Mysore Pak-Soft Mysore Pak Recipe-Deepavali Special

Mysore Pak is made of generous amounts of ghee (clarified butter), sugar and bengal gram flour.This mysore pak is not the authentic mysore pak which will be slightly hard but this is the soft mysore pak which is some what similar to what we get in Krishna sweets.Unlike the authentic version, this is very simple and can be prepared by anyone.Today let us learn how to prepare Mysore Pak following this easy recipe.

Ingredients needed

You can use any cup for measurement for this recipe.

Bengal gram flour/kadalai mavu/ besan  -1 cup
Sugar – 2 cups
Ghee – 1 3/4 – 2 cups
A tray greased with ghee

Preparation 

Sieve besan and dry roast it until slightly hot to touch. Spread it on a paper and let it cool.

Keep all the things ready including the greased tray.

Method 

Melt ghee and keep it over a bowl of water in low flame as the ghee should be hot while adding.(see picture)

In a pan/kadai take sugar, add just enough water to cover the sugar.Let the sugar dissolve.Then boil sugar syrup until it reaches the one string consistency stage.

What is one string consistency? – take a little sugar syrup, cool it and stretch the syrup between the thumb and index finger, if it forms a thin string, it is the correct stage.

When the sugar syrup reaches one string consistency, add the besan little at a time stirring continuously. Keep the flame in medium.Once it thickens slightly, add ghee, a little at a time and stir continuously without stopping.

It will start bubbling and when the besan mixture starts to leave the sides of the pan, remove from flame and pour it into a greased tray or plate.

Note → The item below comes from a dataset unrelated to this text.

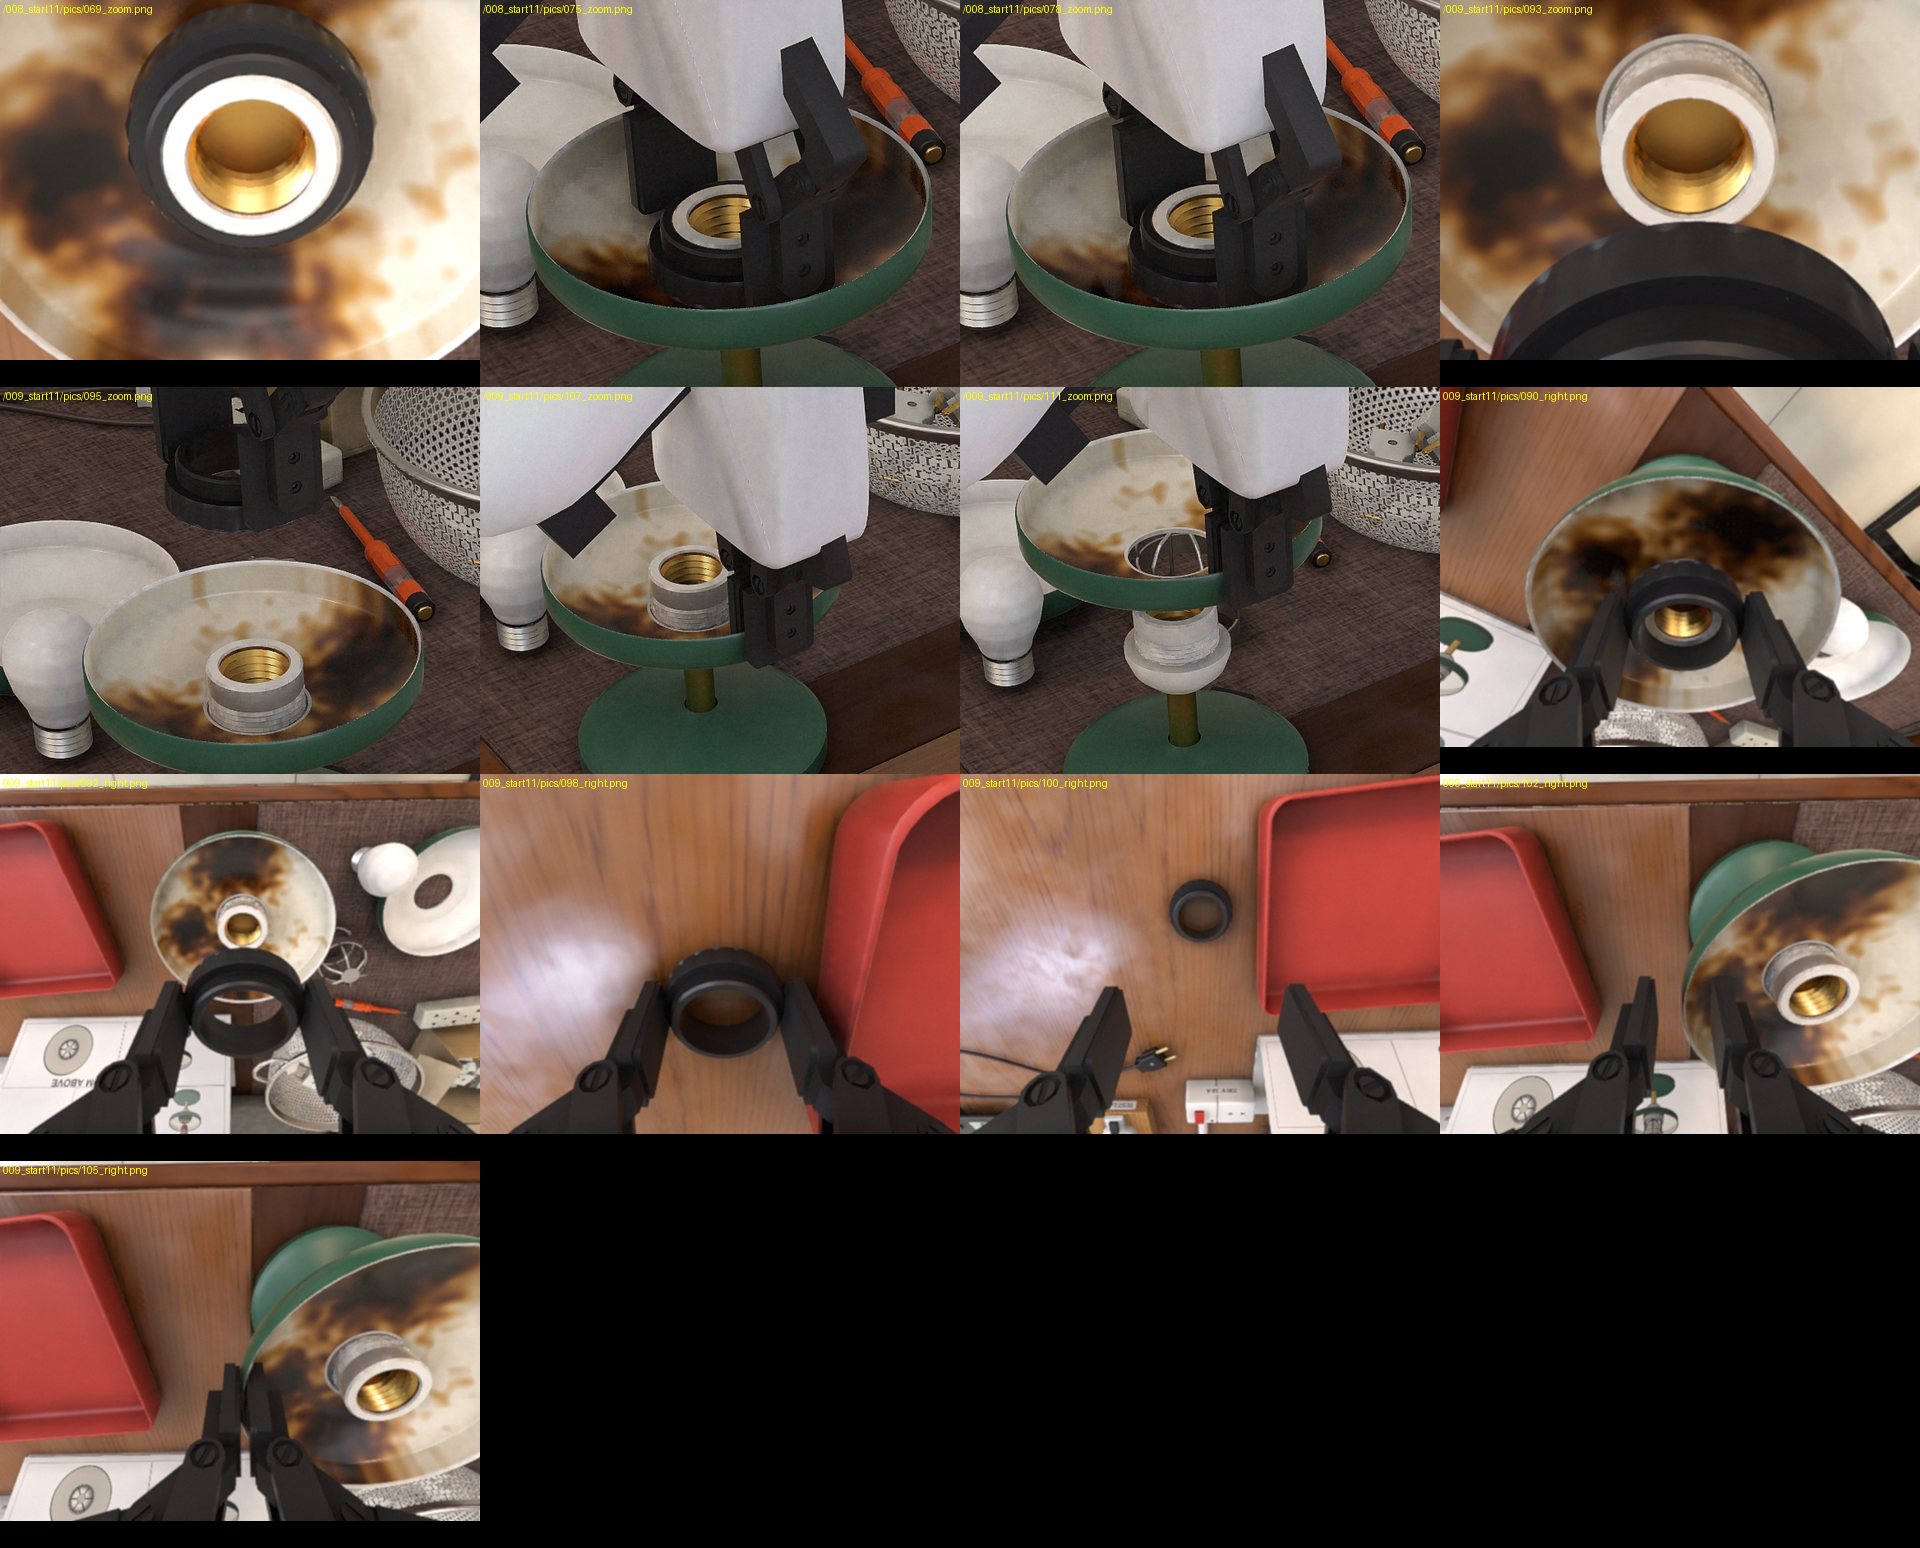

Allow it to cool. After it cools a little, cut into desired shapes. Then remove the pieces gently after it is cooled completely.

This mysore pak was very soft, tasty and melted in our mouth. How about preparing this easy mysore pak recipe for your near and dear ones this Diwali.


Find more Diwali Recipes 


Important points

Use fresh ingredients only. Avoid using old stock bengal gram flour.

The whole process should be done in medium flame and stirring continuously is very important.

Another variation (my friend’s recipe)

Instead of 2 cups of ghee, you can use 3/4 – 1 cup of ghee and 1 cup of refined oil.

After roasting besan slightly, mix it well with oil without any lumps and add it after the sugar reaches one string consistency. Rest of the procedure is the same. I have not tried this method yet.